As the Queen regains control of her alarmed horse, Burmese, police officers rush to the source of the gunfire.

A guardsmen and police were overcoming the struggle.

Marcus under arrest after firing a blank pistol near the Queen as she rode to Trooping the Colour.

In September, Sarjeant became the first person to be tried under the 1842 Act since 1966, on a charge of wilfully discharging a gun “at or near Her Majesty the Queen... with the intent to alarm or distress Her Majesty.”

Lord Chief Justice, Lord Lane sentenced Sarjeant to five years’ imprisonment, saying: “I have little doubt that if you had been able to obtain a live gun... you would have tried to murder Her Majesty.”

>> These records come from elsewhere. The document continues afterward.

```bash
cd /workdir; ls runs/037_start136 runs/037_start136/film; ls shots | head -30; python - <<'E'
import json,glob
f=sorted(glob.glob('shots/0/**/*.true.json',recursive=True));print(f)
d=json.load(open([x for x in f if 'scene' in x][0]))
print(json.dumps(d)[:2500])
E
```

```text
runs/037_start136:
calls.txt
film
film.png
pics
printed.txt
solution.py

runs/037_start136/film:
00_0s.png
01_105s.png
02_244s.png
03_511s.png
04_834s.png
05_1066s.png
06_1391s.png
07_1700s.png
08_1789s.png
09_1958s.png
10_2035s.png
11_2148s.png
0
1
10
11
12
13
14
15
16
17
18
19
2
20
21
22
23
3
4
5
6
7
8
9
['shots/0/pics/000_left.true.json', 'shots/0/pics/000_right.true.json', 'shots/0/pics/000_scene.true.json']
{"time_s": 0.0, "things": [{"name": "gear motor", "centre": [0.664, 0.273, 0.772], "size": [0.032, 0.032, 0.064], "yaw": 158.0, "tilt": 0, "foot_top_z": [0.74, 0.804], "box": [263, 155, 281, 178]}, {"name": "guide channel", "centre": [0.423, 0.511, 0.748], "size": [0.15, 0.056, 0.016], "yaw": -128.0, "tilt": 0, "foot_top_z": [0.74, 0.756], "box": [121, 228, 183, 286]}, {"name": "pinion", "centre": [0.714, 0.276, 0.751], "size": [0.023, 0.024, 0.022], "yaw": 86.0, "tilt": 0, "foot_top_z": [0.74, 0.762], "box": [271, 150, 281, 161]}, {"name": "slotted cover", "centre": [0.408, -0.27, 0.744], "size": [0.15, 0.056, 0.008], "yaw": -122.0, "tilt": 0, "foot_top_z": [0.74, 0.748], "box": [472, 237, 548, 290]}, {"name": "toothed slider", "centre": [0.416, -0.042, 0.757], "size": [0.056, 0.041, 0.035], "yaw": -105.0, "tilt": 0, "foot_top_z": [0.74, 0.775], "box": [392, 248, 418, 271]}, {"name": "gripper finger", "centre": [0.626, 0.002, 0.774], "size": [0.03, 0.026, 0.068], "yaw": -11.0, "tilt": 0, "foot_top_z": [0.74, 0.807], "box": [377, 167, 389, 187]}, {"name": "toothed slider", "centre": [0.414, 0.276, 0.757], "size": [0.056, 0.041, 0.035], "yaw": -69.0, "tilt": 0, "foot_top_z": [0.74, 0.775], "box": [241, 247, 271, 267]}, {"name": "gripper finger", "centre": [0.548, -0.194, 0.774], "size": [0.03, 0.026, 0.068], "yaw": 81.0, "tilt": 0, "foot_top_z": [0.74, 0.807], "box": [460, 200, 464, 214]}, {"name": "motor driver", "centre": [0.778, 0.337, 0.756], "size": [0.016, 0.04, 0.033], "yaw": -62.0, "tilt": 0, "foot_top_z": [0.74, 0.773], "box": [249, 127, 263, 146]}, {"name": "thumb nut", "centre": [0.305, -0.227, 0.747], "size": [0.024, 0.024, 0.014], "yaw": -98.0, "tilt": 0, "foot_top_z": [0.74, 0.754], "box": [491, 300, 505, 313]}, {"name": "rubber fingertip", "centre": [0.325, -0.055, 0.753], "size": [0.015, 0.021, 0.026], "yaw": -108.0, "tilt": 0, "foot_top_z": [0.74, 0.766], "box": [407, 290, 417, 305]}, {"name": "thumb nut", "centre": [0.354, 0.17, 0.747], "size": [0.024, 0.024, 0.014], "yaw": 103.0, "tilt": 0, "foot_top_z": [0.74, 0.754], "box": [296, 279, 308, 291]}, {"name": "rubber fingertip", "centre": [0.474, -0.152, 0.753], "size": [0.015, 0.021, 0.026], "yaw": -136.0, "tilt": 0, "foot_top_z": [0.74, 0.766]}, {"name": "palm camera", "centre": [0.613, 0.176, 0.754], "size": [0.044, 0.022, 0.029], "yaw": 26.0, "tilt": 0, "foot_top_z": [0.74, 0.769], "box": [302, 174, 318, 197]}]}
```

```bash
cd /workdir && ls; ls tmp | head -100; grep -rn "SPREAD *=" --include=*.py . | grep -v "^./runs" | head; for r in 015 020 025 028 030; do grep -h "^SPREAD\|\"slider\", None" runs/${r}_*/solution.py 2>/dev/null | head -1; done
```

The Daily Express reports.

The above famous picture was taken by Georg P. Uebel, a tourist who discovered the picture only after his film was developed. The picture was made public at Sarjeant’s trial in May 1982 but did not attract that much attention. It was as LIFE magazine called it, “a misfired moment of minor note”.

The 1842 Treason Act came into being after a number of incidents involving pistols being pointed at Queen Victoria, or non-harmful substances such as paper being fired at her. It was felt that a new law was required to ensure similar offenses would not automatically incur the death penalty.

Section 2 of the Act, under which Sarjeant was charged, is still in force. It created a new offense of assaulting the Queen, or of having a firearm or offensive weapon in her presence with intent to injure or alarm her, or to cause a breach of the peace.

Sarjeant was reportedly inspired by a series of high-profile shootings in the recent past, including those of Ronald Reagan, John Lennon and Pope John Paul II, noting how the perpetrators had gained instant notoriety.

The teenager, who had earned a marksman’s badge whilst a cadet, had joined a gun club in an attempt to obtain a licensed weapon. He had also tried to buy live ammunition for his father’s pistol.

It was reported that notes had been found written by Sarjeant, which were said to have stated: “I am going to stun and mystify the world with nothing more than a gun... I will become the most famous teenager in the world.”

After serving three years of his sentence - mostly at Grendon Psychiatric Prison in Buckinghamshire - Sarjeant was released in October 1984. He changed his name and has since disappeared into obscurity.